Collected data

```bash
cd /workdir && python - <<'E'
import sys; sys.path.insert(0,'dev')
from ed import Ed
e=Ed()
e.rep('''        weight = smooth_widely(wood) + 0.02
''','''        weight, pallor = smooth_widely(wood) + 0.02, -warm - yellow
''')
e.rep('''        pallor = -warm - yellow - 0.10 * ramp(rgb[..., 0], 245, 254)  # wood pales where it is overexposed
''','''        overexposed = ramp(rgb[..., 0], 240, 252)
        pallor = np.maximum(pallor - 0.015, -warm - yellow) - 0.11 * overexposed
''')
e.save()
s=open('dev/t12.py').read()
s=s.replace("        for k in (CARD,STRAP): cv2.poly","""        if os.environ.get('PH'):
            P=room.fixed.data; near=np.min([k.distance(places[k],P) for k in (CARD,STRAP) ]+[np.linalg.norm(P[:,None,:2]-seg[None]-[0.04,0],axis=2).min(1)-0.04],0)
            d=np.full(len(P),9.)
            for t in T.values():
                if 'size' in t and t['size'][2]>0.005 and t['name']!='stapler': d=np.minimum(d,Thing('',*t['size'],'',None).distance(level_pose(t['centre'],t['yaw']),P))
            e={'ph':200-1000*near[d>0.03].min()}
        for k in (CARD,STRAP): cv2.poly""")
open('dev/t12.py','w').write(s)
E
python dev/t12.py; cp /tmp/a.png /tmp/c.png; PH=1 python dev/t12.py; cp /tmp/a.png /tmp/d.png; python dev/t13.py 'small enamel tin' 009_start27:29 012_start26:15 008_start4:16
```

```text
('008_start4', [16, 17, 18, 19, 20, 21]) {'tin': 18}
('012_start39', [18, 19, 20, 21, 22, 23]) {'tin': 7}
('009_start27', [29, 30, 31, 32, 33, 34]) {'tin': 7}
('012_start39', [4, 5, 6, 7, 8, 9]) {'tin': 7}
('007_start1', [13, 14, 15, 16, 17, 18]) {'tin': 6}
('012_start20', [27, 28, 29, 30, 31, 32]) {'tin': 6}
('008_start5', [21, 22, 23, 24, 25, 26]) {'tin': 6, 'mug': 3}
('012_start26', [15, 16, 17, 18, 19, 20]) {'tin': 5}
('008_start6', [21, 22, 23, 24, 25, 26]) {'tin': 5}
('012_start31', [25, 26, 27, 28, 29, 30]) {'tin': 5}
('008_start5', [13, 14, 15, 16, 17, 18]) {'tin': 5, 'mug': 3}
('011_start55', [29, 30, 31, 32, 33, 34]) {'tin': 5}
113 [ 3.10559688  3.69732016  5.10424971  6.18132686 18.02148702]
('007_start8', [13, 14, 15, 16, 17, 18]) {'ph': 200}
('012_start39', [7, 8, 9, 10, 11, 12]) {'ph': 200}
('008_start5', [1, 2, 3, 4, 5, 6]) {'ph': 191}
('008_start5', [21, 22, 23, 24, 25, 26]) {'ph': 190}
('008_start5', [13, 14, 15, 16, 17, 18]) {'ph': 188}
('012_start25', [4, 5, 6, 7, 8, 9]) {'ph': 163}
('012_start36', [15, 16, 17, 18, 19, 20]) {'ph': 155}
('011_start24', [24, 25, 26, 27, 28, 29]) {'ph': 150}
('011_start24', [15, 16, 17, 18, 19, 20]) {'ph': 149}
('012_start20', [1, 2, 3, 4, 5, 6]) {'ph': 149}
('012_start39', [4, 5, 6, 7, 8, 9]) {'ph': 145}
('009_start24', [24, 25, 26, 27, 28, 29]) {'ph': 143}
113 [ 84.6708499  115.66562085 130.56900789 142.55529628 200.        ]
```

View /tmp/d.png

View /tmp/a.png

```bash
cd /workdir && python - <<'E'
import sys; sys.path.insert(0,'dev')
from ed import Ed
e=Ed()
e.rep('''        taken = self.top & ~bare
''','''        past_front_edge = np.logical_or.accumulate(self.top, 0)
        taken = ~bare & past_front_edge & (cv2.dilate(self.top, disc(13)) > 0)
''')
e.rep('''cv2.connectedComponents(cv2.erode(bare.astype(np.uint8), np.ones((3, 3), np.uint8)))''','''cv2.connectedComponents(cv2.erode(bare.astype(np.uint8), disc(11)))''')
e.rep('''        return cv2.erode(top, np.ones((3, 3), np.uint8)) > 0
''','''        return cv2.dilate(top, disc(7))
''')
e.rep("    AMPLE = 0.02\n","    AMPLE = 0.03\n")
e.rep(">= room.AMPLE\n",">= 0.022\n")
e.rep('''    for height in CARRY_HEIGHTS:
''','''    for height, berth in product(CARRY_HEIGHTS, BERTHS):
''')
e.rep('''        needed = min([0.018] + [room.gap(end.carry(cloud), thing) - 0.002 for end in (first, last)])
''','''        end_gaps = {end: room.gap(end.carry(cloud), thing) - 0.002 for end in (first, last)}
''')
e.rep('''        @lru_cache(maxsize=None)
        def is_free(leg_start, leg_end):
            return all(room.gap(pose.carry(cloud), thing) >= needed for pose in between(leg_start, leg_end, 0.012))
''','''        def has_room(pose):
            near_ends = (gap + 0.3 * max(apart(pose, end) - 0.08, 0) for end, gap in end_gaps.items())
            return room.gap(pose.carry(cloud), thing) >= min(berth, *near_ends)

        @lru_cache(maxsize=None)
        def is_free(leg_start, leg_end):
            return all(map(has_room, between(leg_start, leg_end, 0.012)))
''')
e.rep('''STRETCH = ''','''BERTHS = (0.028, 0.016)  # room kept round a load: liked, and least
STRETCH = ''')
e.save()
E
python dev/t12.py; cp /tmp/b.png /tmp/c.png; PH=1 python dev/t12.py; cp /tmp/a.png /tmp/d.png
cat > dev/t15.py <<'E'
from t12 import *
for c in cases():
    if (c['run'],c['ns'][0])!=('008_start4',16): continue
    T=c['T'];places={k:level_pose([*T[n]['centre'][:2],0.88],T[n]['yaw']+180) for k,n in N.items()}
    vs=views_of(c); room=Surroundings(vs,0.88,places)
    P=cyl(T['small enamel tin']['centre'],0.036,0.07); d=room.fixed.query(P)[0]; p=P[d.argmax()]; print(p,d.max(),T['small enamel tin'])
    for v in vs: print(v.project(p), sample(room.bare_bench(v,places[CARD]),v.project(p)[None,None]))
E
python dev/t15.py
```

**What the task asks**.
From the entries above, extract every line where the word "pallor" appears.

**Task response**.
''','''        weight, pallor = smooth_widely(wood) + 0.02, -warm - yellow
e.rep('''        pallor = -warm - yellow - 0.10 * ramp(rgb[..., 0], 245, 254)  # wood pales where it is overexposed
        pallor = np.maximum(pallor - 0.015, -warm - yellow) - 0.11 * overexposed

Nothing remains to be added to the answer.